Monday, January 27, 2014

Will the Real Rand Paul Please STF Up?

O, how I yearn for the days when (you should pardon the expression) Senator Rand Paul exits stage right from our national political discourse. These comments, just the latest outrage from the artist whom Charlie Pierce calls Senator Aqua Buddha, assert that President Bill Clinton’s sexual indiscretions with Monica Lewinski invalidate Democratic critiques of the Republican “War on Women.”

I’ll leave it to Senator Dick Durbin to remind everyone that Clinton’s misbehavior has already been “litigated in the public square for over a decade” (not to mention that it actually happened nearly two decades ago) and pass lightly over, with no substantive additional comment, the plausibly deniable character-assassination-by-association cum victim-blaming neatly wrapped up in Paul’s assertion that “[i]t’s not Hillary’s fault, but it is a factor in judging Bill Clinton in history…. Sometimes it’s hard to separate one from the other.”

No, I will stipulate for the sake of this argument that Bill Clinton was seriously flawed husband, and also at best a horndog and at worst a sexual harasser (though I’ll leave it to others to wonder if "sexual predator" might not be a bit of a stretch), because so stipulating lets us get right to the heart of my problem with this story: In claiming that Clinton’s (stipulated) bad behavior magically exonerates Republicans of any War on Women guilt, Rand conflates individual behavior with public policy principles… and that’s a category error on the order of conflating weather with climate in discussing anthropogenic global climate change (and that never happens, eh?).

I don’t know of any Democrat or liberal who claims every man on “our side” has always personally behaved acceptably toward women.

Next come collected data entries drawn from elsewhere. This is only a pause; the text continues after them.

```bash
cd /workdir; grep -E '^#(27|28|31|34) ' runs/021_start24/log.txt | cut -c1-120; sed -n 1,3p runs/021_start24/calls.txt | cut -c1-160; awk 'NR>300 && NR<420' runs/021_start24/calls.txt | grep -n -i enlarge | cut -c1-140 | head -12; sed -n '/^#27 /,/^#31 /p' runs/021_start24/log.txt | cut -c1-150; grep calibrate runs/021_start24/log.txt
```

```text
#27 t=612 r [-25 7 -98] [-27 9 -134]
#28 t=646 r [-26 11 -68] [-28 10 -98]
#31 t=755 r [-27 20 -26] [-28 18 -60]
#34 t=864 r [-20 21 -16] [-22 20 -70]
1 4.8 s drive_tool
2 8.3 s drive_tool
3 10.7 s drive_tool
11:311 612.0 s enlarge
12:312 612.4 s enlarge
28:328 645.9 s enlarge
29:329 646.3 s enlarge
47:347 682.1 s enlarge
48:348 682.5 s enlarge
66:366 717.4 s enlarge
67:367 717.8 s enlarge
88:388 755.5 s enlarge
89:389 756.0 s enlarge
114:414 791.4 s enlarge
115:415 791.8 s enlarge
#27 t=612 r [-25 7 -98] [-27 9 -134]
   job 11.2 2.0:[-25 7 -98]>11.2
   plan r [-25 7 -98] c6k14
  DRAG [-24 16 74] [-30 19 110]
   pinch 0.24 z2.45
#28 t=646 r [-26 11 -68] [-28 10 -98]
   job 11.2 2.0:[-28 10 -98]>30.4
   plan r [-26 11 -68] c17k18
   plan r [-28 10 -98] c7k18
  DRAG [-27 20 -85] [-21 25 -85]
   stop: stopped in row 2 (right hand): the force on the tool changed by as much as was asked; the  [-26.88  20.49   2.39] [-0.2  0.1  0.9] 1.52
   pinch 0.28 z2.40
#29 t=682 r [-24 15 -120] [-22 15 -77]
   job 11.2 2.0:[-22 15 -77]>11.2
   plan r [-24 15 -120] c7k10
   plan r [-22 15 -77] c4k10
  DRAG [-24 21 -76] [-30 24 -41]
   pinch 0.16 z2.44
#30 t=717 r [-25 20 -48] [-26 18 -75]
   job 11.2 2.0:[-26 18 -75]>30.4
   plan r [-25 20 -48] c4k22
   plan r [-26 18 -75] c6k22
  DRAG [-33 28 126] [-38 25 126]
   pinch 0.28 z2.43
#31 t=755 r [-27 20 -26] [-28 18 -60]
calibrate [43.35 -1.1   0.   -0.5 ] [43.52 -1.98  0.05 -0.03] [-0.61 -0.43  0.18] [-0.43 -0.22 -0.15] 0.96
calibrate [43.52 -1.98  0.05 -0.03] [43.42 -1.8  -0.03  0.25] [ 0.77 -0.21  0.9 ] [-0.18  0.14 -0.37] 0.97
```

I’m equally sure that one or two Republicans and conservatives might be found whose personal behavior toward women is beyond reproach. But neither of those stipulations has the cubed root of fk all to do with the War on Women, both because the individual, personal behavior of a member of a group does not determine the moral worth of the group as a whole and because the things one does and the principles one advocates are categorically different things.

When we Democrats talk about a Republican War on Women, we're not talking about individual Republicans mistreating their female staffers in some way that would make pointing and crying, "y'all do it too!" a relevant response; instead, we're talking about a coherent set of policy positions on a wide range of issues — abortion, contraception, pay equity, workplace discrimination, and sexual assault law, just to name a bare handful — that each and all tend to disproportionately harm women.

None of this is affected one tiny whit by what a horndog Democratic president did before this year's high school seniors were born. The only question is whether Rand Paul's comments were deliberately disingenuous or cluelessly illogical.

Perhaps both in equal measure?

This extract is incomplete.